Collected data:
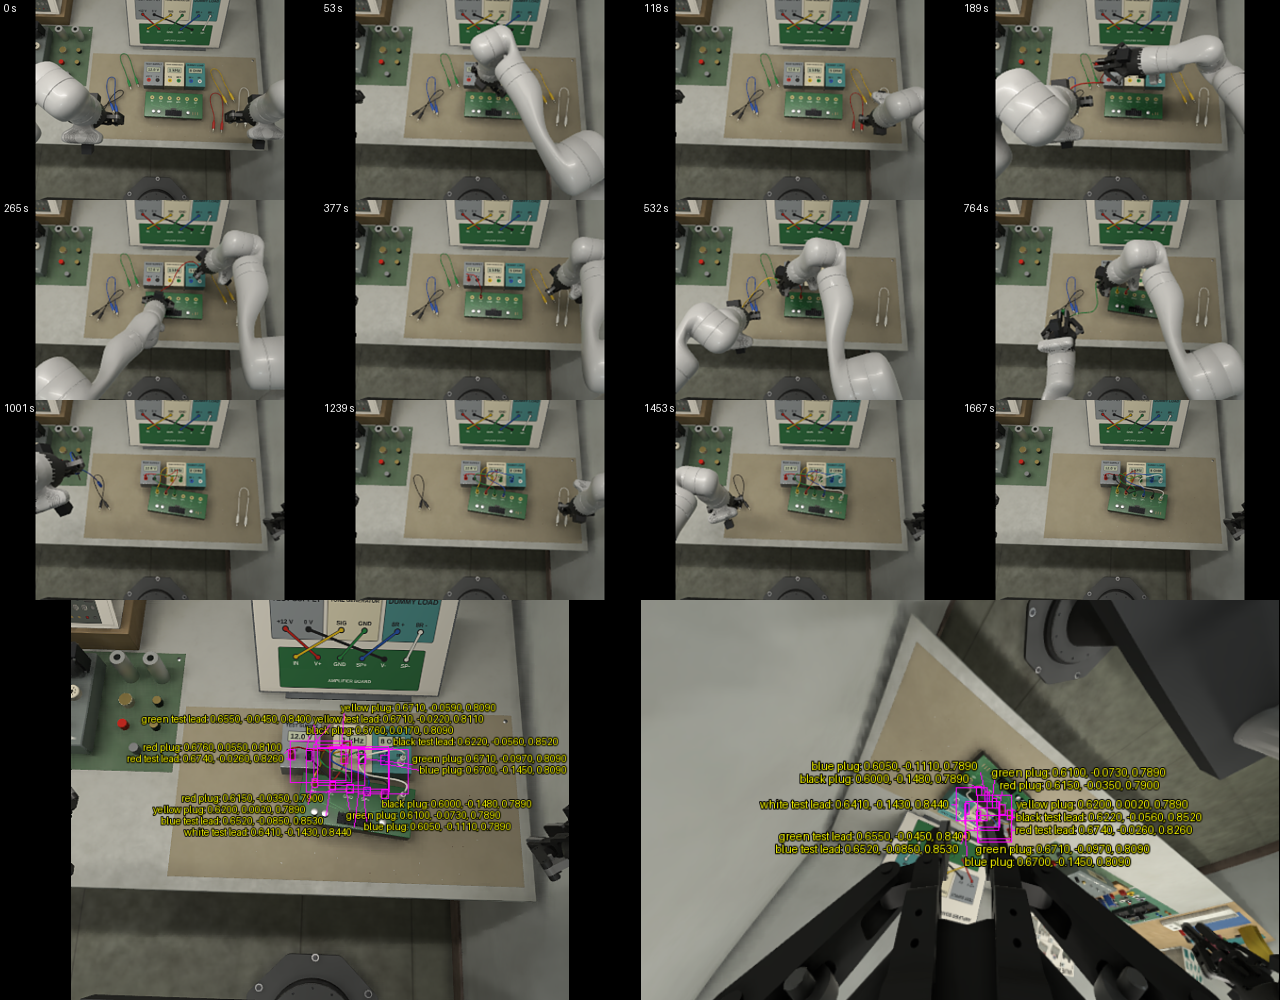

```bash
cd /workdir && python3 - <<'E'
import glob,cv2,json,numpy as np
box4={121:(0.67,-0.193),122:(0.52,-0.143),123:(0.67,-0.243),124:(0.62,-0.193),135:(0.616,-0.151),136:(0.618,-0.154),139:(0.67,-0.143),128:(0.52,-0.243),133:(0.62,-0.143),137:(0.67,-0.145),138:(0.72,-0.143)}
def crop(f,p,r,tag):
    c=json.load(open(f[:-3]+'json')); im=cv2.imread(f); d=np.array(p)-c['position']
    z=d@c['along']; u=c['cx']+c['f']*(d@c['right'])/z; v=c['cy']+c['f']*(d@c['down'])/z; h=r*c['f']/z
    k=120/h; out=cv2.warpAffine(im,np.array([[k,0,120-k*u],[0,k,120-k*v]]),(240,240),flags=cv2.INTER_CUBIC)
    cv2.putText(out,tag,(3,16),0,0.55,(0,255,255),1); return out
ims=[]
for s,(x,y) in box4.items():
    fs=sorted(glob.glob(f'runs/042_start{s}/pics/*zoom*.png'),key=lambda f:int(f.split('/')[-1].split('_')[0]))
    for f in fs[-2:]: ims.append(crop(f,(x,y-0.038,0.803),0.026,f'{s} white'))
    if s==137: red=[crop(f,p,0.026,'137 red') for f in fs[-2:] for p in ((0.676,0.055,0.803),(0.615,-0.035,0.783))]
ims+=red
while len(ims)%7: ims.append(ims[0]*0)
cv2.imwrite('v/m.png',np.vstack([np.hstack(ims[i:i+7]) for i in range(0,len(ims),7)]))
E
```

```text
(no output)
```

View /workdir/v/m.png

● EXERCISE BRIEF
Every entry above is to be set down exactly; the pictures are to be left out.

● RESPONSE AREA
```bash
cd /workdir && python3 - <<'E'
import glob,cv2,json,numpy as np
box4={121:(0.67,-0.193),122:(0.52,-0.143),123:(0.67,-0.243),124:(0.62,-0.193),135:(0.616,-0.151),136:(0.618,-0.154),139:(0.67,-0.143),128:(0.52,-0.243),133:(0.62,-0.143),137:(0.67,-0.145),138:(0.72,-0.143)}
def crop(f,p,r,tag):
    c=json.load(open(f[:-3]+'json')); im=cv2.imread(f); d=np.array(p)-c['position']
    z=d@c['along']; u=c['cx']+c['f']*(d@c['right'])/z; v=c['cy']+c['f']*(d@c['down'])/z; h=r*c['f']/z
    k=120/h; out=cv2.warpAffine(im,np.array([[k,0,120-k*u],[0,k,120-k*v]]),(240,240),flags=cv2.INTER_CUBIC)
    cv2.putText(out,tag,(3,16),0,0.55,(0,255,255),1); return out
ims=[]
for s,(x,y) in box4.items():
    fs=sorted(glob.glob(f'runs/042_start{s}/pics/*zoom*.png'),key=lambda f:int(f.split('/')[-1].split('_')[0]))
    for f in fs[-2:]: ims.append(crop(f,(x,y-0.038,0.803),0.026,f'{s} white'))
    if s==137: red=[crop(f,p,0.026,'137 red') for f in fs[-2:] for p in ((0.676,0.055,0.803),(0.615,-0.035,0.783))]
ims+=red
while len(ims)%7: ims.append(ims[0]*0)
cv2.imwrite('v/m.png',np.vstack([np.hstack(ims[i:i+7]) for i in range(0,len(ims),7)]))
E
```

```text
(no output)
```

View /workdir/v/m.png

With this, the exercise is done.